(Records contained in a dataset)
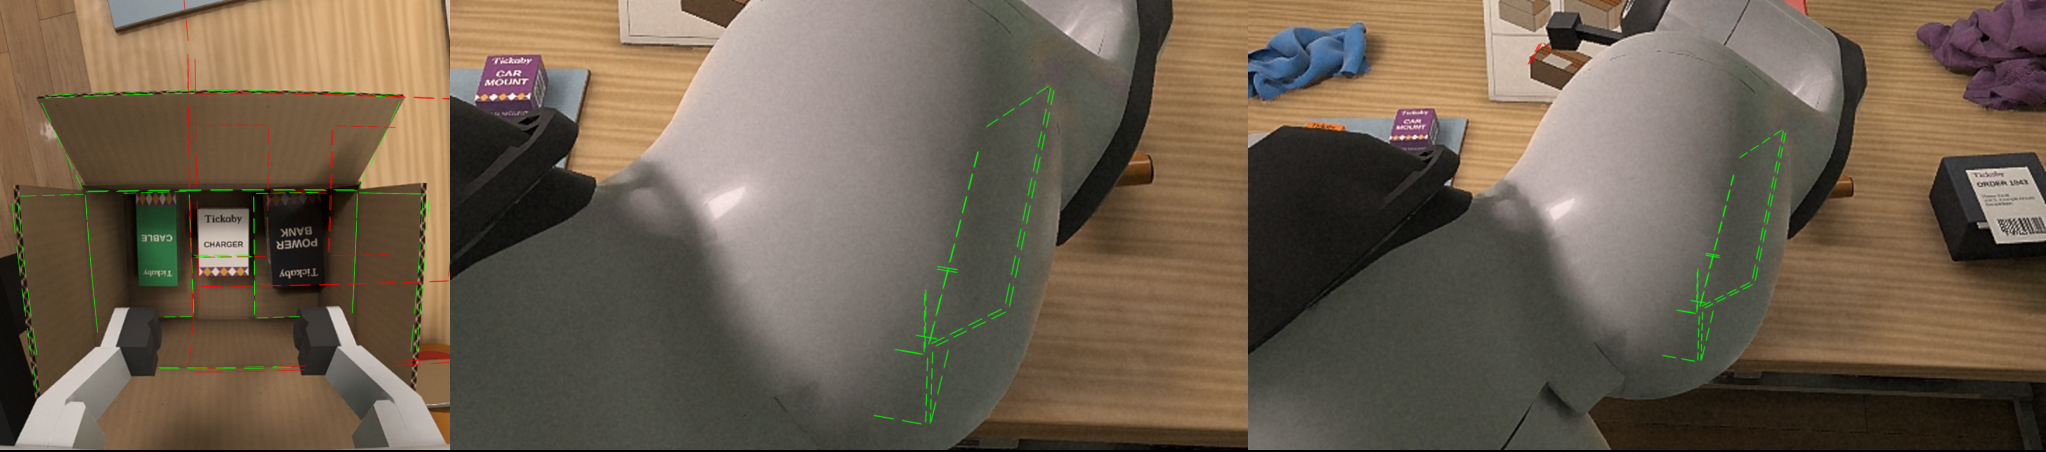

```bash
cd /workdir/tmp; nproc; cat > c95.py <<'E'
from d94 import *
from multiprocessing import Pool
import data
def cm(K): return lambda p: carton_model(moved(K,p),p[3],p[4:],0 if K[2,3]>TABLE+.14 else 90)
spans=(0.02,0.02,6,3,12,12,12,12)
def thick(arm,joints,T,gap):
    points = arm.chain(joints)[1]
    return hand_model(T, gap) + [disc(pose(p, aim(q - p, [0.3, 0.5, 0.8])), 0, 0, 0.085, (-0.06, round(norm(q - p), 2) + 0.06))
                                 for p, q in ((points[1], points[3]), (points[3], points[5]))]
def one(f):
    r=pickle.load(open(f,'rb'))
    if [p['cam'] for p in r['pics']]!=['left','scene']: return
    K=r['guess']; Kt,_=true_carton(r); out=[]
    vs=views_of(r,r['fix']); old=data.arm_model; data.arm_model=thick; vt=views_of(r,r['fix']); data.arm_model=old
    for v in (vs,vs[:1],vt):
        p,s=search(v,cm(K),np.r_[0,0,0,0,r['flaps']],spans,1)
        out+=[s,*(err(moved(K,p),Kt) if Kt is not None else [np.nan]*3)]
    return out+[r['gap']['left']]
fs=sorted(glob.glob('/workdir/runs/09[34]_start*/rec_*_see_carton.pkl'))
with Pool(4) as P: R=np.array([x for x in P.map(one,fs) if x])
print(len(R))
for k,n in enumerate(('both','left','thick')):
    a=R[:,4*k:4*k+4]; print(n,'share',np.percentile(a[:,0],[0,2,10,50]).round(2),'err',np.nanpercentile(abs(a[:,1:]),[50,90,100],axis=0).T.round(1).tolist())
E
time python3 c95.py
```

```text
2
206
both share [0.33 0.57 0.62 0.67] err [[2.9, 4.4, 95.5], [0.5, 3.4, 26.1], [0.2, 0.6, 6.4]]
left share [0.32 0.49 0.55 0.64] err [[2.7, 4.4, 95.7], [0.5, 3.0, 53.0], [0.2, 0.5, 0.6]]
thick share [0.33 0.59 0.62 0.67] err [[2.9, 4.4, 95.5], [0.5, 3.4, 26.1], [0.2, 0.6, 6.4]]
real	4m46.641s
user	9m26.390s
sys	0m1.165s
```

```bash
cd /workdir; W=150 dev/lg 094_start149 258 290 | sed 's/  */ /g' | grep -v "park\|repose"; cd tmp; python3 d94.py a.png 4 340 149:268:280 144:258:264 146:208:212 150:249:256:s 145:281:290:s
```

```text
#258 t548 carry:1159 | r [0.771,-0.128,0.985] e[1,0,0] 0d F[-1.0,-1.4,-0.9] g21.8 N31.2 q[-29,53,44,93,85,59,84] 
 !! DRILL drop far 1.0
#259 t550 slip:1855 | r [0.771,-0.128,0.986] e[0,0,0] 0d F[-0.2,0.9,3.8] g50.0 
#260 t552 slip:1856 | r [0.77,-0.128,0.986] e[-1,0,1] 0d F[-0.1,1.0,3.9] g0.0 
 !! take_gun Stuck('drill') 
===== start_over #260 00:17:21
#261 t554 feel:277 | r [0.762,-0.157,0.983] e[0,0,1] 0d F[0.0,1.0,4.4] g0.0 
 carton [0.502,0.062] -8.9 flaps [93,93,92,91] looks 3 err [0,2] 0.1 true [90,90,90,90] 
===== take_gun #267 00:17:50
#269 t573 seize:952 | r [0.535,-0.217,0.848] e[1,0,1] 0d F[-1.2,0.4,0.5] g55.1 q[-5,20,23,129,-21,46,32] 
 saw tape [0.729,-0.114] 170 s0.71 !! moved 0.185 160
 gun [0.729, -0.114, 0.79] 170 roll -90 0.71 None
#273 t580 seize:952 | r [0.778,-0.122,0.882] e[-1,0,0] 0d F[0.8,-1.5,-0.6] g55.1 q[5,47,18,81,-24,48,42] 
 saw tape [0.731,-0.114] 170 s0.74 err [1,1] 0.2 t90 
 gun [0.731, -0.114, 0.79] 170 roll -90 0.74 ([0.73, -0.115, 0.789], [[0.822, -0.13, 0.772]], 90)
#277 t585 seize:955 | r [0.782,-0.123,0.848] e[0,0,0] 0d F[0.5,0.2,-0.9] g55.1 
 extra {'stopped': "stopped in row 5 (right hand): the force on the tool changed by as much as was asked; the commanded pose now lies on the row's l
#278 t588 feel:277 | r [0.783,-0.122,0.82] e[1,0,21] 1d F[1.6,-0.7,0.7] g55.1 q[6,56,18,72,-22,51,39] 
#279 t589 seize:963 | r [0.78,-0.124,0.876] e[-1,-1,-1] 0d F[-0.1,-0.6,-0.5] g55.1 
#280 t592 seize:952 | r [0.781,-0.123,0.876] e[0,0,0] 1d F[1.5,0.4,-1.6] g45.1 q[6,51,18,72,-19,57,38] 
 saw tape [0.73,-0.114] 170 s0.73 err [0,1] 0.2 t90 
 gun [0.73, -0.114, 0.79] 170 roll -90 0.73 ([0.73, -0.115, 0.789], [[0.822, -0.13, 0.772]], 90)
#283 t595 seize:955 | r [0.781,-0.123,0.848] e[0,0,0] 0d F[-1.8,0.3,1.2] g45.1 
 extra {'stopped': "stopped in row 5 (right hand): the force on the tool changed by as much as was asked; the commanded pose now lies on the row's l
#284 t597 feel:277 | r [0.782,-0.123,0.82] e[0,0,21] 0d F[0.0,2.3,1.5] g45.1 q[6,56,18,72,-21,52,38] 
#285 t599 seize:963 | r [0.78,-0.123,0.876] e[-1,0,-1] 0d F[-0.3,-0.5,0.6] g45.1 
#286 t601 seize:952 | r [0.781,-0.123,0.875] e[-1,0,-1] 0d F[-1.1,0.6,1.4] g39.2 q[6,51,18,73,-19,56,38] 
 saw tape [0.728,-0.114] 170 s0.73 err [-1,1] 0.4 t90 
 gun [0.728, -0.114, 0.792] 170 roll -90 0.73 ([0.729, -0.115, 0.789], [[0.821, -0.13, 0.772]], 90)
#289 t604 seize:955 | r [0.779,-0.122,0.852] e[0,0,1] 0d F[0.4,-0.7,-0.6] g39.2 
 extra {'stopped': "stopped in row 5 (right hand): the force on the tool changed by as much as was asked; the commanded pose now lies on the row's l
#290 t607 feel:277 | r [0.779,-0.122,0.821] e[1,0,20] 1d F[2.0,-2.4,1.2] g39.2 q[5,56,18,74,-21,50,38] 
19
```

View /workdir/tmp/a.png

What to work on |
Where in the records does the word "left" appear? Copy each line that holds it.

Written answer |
    if [p['cam'] for p in r['pics']]!=['left','scene']: return
    return out+[r['gap']['left']]
for k,n in enumerate(('both','left','thick')):
left share [0.32 0.49 0.55 0.64] err [[2.7, 4.4, 95.7], [0.5, 3.0, 53.0], [0.2, 0.5, 0.6]]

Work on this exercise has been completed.